Original editorial published in The Prince Albert Daily Herald on October 7, 2020.
The COVID-19 pandemic has sounded the alarm on the state of long-term care in Canada.
Canadians have been horrified to learn that four out of five lives lost due to COVID-19 have been residents or workers in long-term care facilities – the worst record in the developed world. A report from the Canadian Forces, who were deployed to help manage outbreaks in several care homes, put into gruesome detail just how deep the crisis in long-term care had become, and sent shockwaves across the nation.
While the public is mostly just waking up to this reality, if you ask one of the thousands of CUPE members who work in long-term care in Saskatchewan, they will tell you that this crisis isn’t new. They will tell you that this crisis has been brewing for years. They will tell you COVID-19 fell like an avalanche onto a system that had already been broken and left totally unprepared by decades of underfunding and understaffing.
The election on October 26 is our best chance to reverse course and fix long-term care. Seven months after the novel coronavirus arrived, there’s no longer any excuse for being unprepared, and there’s no excuse for continued inaction.
For years, our union has been calling for urgent action to fix long-term care here in Saskatchewan, while the Sask Party under different leaders did the opposite, and cut long-term care to the bones.

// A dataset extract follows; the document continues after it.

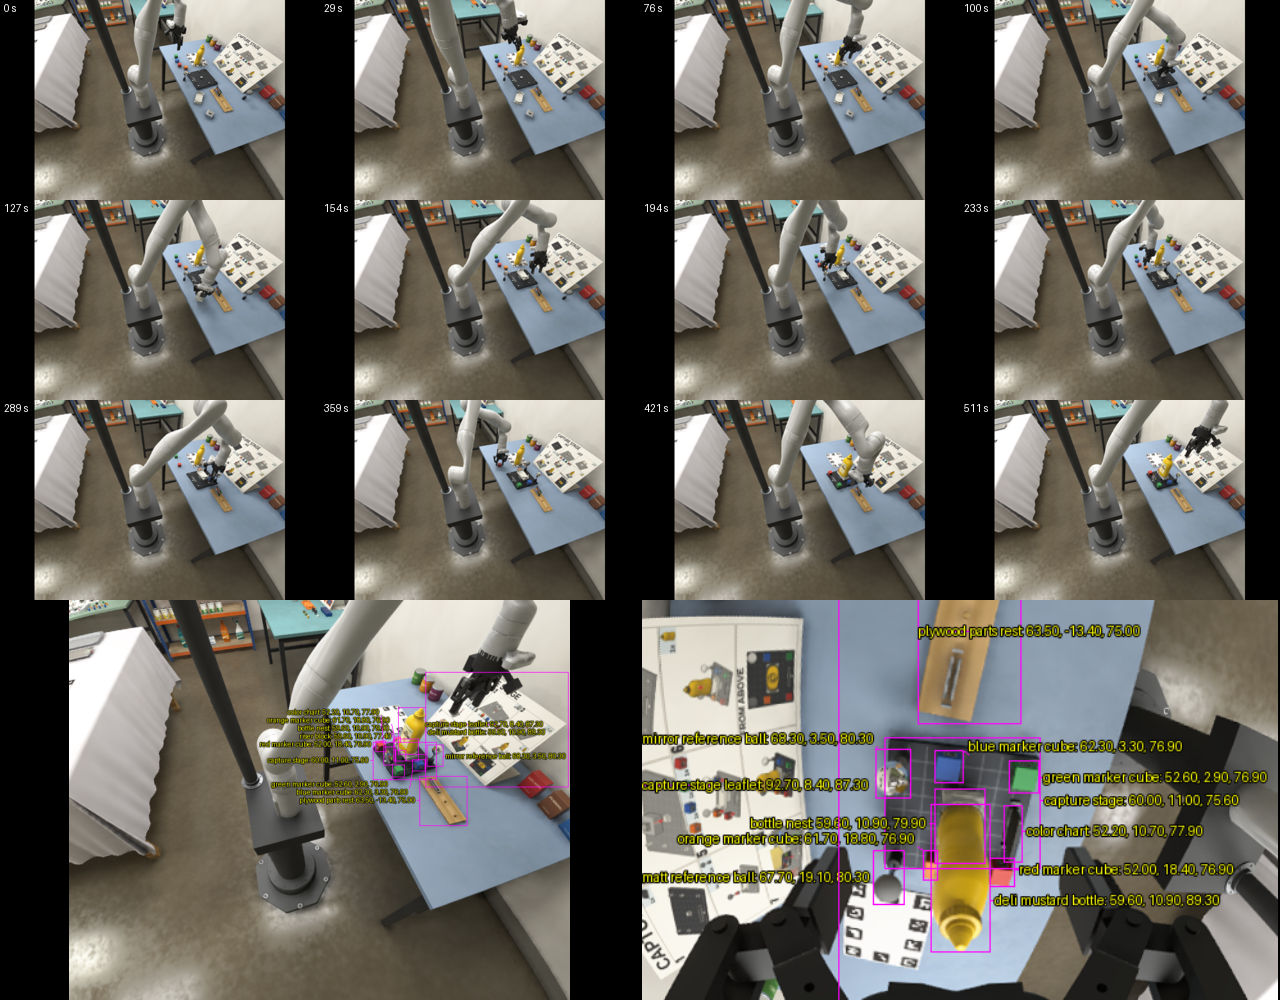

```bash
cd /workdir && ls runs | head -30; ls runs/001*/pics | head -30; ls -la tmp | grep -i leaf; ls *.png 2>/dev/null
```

It’s been shown time and time again that public, not-for-profit long-term care beds provide the best quality care at the best cost while also paying workers who care for residents a liveable wage. Relative to the rest of Canada, Saskatchewan has a decent number of public, not-for-profit long-term care beds, but they have been in decline since the Sask Party took office in 2007. Private, for-profit care has been encouraged by the Sask Party, nearly doubling since 2004, where residents face monthly fees of up to $6,000 for lower levels of care than what is provided in a public, not-for-profit setting.
The Sask Party has left the physical infrastructure of long-term care facilities to rot to the point that facilities in Grenfell and Regina have been forced to permanently close. And it’s the expensive, for-profit options that are left to fill the gaps.
To make things worse, in 2011, the Sask Party axed rules that required at least two hours of personal care per day per resident. To put that into perspective, most experts agree that long-term care residents should receive a minimum of 4.1 hours per day of hands-on care – but our seniors in Saskatchewan today aren’t even guaranteed two.
In 2019, the Saskatchewan Health Authority painted a bleak picture in its survey of long-term care facilities: critical staffing shortages and burnout, delayed responses to call bells, and residents unable to get more than one bath a week. And that was before COVID-19 struck.
We know what it will take to fix long-term care – because we’ve been telling this Sask Party government for years.
We need a major increase in the number of public long-term care beds and urgent repair of our long-neglected long-term care infrastructure.
We need regulations that guarantee a minimum of 4.1 hours of hands-on care per resident every day.
We need to boost staffing levels in order to reduce staff burnout and improve the quality of care for residents.
We need to make long-term care jobs stable and full-time, so that workers do not have to work second or third jobs, putting residents and other staff at more risk during a pandemic.
Everyone in Saskatchewan knows someone who lives or works in a long-term care home. On October 26, let’s remember them when we go to the voting booth, and elect a government that will make these life-saving solutions a reality.
Mark Hancock is the National President of the Canadian Union of Public Employees (CUPE). Judy Henley is the President of CUPE Saskatchewan. CUPE represents over 13,000 health care workers across the province.